Together, these two processes create Type 2 water, which has a resistivity of 1-15MΩ-cm, making it suitable for general applications such as buffer and media production, general chemistry and spectrophotometry.


4. Ultrapure Water (Type 1)


With a resistivity of 18.2 MΩ-cm at 25°C, ultrapure (Type 1) water is a requirement for analytical laboratories. Flow cytometry, pyrogen sensitive applications, and cell and tissue culture are all typical applications for Type 1 water.

Water with this type of resistivity can still contain organic contaminants, endotoxins and nucleases which don’t impact on resistivity values, so other technologies are required to eliminate them.

Equipment that produces Type 1 water is often referred to as a “polisher”, and can be fed from a localised reverse osmosis system, or a centralised ring main.

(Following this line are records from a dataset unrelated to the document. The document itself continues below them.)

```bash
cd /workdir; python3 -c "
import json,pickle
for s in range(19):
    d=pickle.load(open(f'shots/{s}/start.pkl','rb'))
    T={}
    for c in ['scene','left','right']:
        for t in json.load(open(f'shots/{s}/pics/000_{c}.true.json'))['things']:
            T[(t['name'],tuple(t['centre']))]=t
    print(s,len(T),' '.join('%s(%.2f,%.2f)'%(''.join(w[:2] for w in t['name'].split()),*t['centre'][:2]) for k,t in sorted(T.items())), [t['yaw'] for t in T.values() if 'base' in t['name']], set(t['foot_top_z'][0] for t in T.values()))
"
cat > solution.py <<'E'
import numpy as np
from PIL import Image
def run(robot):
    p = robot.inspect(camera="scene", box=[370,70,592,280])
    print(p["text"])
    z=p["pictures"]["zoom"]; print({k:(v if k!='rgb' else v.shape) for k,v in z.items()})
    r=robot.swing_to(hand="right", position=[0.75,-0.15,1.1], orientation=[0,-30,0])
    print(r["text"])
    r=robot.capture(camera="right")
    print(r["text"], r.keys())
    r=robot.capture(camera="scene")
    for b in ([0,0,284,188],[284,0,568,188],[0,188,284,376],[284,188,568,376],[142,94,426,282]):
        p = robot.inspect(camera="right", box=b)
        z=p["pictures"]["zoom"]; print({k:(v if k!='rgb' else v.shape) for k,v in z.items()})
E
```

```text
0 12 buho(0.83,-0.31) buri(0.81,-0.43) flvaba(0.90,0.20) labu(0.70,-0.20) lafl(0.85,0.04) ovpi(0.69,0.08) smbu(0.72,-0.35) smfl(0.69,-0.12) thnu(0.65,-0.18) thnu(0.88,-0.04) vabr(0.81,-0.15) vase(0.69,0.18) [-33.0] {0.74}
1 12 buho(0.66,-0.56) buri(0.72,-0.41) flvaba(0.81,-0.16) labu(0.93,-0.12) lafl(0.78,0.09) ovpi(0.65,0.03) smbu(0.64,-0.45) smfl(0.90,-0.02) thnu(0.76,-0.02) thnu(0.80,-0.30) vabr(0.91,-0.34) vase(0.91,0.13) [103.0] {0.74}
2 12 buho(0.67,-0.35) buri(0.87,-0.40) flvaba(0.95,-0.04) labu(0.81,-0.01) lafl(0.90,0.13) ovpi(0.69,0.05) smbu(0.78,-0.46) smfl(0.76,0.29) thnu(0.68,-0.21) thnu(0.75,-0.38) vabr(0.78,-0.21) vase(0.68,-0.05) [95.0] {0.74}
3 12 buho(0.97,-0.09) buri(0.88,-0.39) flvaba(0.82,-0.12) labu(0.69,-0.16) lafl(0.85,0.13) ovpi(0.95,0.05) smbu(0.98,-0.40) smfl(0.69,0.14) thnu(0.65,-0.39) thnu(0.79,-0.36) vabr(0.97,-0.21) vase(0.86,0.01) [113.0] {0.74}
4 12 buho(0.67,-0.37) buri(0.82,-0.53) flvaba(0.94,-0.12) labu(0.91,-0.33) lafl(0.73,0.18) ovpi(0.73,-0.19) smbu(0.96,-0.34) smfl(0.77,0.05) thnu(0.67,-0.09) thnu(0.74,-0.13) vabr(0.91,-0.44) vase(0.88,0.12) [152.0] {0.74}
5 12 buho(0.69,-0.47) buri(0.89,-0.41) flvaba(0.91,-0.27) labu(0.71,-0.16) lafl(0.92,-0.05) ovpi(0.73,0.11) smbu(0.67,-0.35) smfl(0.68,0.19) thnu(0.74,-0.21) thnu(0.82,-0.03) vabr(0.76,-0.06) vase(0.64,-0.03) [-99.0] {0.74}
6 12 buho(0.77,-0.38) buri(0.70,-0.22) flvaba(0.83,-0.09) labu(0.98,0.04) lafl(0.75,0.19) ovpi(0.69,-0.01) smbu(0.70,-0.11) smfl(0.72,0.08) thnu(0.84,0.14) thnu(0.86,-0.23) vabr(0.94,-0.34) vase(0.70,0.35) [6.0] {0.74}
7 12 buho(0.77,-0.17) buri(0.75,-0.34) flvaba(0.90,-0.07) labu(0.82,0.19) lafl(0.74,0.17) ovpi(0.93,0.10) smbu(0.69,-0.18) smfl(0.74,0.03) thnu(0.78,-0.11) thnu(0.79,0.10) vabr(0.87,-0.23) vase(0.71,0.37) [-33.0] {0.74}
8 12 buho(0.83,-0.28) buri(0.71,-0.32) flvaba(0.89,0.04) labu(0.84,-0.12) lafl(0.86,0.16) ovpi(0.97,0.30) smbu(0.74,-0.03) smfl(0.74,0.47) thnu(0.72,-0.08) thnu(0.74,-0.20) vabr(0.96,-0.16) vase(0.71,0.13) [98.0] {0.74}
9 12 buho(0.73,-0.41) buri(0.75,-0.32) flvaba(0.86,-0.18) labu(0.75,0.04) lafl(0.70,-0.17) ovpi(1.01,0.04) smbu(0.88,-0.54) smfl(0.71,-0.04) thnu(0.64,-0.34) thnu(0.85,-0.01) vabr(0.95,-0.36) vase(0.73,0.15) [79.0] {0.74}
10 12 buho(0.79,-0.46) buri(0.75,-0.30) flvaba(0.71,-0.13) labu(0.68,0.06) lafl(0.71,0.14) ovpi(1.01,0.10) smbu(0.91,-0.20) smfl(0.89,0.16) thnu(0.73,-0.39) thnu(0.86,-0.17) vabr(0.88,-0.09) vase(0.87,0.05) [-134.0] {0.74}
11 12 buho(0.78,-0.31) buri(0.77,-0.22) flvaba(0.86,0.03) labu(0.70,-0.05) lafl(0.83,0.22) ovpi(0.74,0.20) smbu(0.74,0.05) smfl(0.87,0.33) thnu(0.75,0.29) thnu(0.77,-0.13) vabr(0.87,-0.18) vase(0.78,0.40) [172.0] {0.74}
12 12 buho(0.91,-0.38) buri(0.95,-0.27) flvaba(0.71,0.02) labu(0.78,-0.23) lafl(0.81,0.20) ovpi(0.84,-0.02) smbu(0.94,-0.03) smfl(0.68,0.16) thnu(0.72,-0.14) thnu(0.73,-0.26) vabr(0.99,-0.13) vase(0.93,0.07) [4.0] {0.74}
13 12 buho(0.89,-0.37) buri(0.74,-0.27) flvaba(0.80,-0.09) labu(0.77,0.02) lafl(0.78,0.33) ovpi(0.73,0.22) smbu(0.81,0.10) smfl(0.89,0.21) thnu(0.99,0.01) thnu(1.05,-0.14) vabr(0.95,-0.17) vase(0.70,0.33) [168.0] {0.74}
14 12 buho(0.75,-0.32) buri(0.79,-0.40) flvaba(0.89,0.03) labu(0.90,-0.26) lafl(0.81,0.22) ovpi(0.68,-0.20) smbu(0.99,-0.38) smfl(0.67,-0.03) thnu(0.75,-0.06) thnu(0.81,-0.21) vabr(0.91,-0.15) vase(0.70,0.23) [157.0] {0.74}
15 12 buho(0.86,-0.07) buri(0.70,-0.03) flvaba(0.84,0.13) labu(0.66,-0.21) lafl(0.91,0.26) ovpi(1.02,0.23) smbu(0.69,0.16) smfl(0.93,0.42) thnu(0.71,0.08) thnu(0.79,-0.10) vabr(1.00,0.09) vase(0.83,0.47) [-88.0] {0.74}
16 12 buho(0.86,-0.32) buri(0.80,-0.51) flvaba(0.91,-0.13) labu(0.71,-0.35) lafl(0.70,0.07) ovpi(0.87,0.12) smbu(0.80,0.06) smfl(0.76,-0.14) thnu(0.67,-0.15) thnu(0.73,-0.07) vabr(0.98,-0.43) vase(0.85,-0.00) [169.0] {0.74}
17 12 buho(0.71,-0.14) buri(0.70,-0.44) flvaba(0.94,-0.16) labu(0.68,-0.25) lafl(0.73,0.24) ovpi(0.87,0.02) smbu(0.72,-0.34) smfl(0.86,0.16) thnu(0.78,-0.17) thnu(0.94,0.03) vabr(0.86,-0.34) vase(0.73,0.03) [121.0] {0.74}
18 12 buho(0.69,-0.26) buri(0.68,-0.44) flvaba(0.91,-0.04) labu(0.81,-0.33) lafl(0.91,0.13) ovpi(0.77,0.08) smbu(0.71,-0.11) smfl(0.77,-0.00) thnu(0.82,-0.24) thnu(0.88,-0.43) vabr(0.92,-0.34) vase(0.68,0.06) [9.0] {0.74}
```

Bacteria and organic levels are maintained lowly, through a dual wavelength ultraviolet (UV) light (185nm and 254nm). The water flows through a vessel containing a UV light, and as it passes through, the light damages any genetic molecules that are needed for reproductive functions. This damage prevents the microorganism from multiplying or replicating, which means no infection can occur.

An ultrafilter (UF) can also be used to produce DNase/RNase free water. By using size exclusion, ultrafiltration removes particles and macromolecules, and is sometimes charged to attract contaminants. This technology is employed at the end of the system, to ensure the near-total removal of macromolecular impurities.

Each type of water must go through various processes and technologies to achieve a certain standard of purity. The level of purity then reflects what they can be used for in laboratories. For that reason, it’s important to be able to distinguish between the four types of water, so you can understand how they are utilised in laboratories.